Dr Kyiamah said it was, therefore, important that everyone became careful with what he or she consumed as food, “since the food we eat could also become the toxin that would give us the diseases which might not have a cure”.

“The real truth is that the oil in your food can keep you in good health or be the source of poor health,” he said.

He explained that edible oil was essential for the well-being of human beings, for which reason nature ensured that the cell could produce naturally the healthy oils from the food we ate.

Fatty acids

“These healthy oils consist of eight saturated and two mono-unsaturated ‘oils’ and our global ancestors wisely processed their foods in such a way that they contained the raw materials for the production of the healthy oils.”

“The fatty acids, which can be produced naturally, are normally found in unfermented grains, saturated oils and the mono-unsaturated olive oil,” he added.

However, he explained that some of the current relatively new processed unsaturated vegetable oils contained high levels of long chain poly-unsaturated fatty acids such as Omega-3 and Omega-6 fatty acids which the body could not produce naturally.

Dr Kyiamah, who is also an industrialist, said the processed unsaturated vegetable oils which were technologically produced became part of our diet during the 20th century, only 100 years ago, while the food items which provided the requisite raw materials for producing the suitable oils naturally in the body had been part of our global diet for more than 4,000 years.

The suitable raw materials included fermented or pickled foods, organic mammalian milk/butter/fat, tropical saturated fat and olive oil, he said.

“The festivals and foods of ancient social groups, like the people who lived in Africa, the Middle East, Indo-China, Europe and the ancient Americas, who survived for many millennia, are sufficient proof of the importance of organic mammalian milk/butter/fat, tropical saturated fat and olive oil in the diet,” he said.

Research studies

Dr Kyiamah quoted Dr Patricia C. Kane’s wide-ranging review of research studies which he said raised concern over the high levels of derivatives of Omega-3 and Omega-6 fatty acids in autism spectrum disorder.

Dr Kane suggested the need for medicine to acknowledge the crucial oil requirements of the brain in order to address neurological degeneration.

Researchers in Canada, Dr Kyiamah said, had also stated that pronounced high levels of derivatives of Omega-3 and Omega-6 fatty acids damaged the mitochondria and disrupted fat metabolism, thereby causing autism.

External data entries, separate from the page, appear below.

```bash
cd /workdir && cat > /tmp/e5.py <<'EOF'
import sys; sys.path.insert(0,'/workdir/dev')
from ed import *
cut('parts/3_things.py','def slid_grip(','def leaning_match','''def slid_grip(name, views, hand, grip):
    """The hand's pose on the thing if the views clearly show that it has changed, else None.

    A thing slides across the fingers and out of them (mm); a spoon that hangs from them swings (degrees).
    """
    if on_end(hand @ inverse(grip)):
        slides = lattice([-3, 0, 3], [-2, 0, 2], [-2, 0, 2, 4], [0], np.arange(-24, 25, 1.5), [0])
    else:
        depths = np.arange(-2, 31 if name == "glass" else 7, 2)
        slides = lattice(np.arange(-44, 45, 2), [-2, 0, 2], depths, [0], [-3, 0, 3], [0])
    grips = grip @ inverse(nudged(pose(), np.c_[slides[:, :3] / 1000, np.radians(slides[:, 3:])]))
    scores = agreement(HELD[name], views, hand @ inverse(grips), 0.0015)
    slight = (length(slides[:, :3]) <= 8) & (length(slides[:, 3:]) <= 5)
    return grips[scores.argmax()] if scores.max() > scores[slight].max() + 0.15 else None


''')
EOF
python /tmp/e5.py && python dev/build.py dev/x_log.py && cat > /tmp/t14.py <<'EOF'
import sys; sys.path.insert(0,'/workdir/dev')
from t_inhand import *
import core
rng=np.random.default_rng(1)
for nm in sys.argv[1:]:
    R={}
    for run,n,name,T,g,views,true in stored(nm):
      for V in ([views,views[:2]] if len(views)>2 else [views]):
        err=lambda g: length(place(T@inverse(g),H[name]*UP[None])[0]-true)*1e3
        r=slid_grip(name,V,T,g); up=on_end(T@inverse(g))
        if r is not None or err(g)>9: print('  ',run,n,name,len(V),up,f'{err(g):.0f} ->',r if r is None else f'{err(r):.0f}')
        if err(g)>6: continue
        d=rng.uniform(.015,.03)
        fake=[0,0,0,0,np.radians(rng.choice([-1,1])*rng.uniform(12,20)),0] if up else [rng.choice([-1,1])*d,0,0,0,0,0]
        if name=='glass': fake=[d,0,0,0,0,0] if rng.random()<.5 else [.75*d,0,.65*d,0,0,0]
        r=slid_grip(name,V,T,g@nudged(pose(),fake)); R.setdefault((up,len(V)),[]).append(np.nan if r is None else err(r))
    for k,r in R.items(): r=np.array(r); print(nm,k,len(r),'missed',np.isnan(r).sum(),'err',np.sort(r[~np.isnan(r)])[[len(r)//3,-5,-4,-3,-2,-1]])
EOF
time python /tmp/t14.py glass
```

“In the same way, Dr Susan M. Fischer, in an extensive review of ‘Prostaglandins and Cancer’, concluded that high levels of derivatives of Omega-3 and Omega-6 fatty acids were involved in the pathogenesis and progression of cancer, DNA damage and cell mutations,” he said.

Additionally, he said a study on the composition of human atheromatous plaques carried out at the Department of Biochemistry & Chemistry, Pomeranian Medical University, Szczecin, Poland, and published in the European Journal of Nutrition in October 2004, stated that every plaque and adipose tissue sample examined contained Omega-3 fatty acids, which implied that obesity and high blood pressure were directly related to Omega-3 fatty acids.

Atheroma or atherosclerotic plaque was made up of low-level density lipoprotein (LDL), the bad cholesterol which consisted of proteins and poly-unsaturated Omega-3 fatty acids, Dr Kyiamah explained.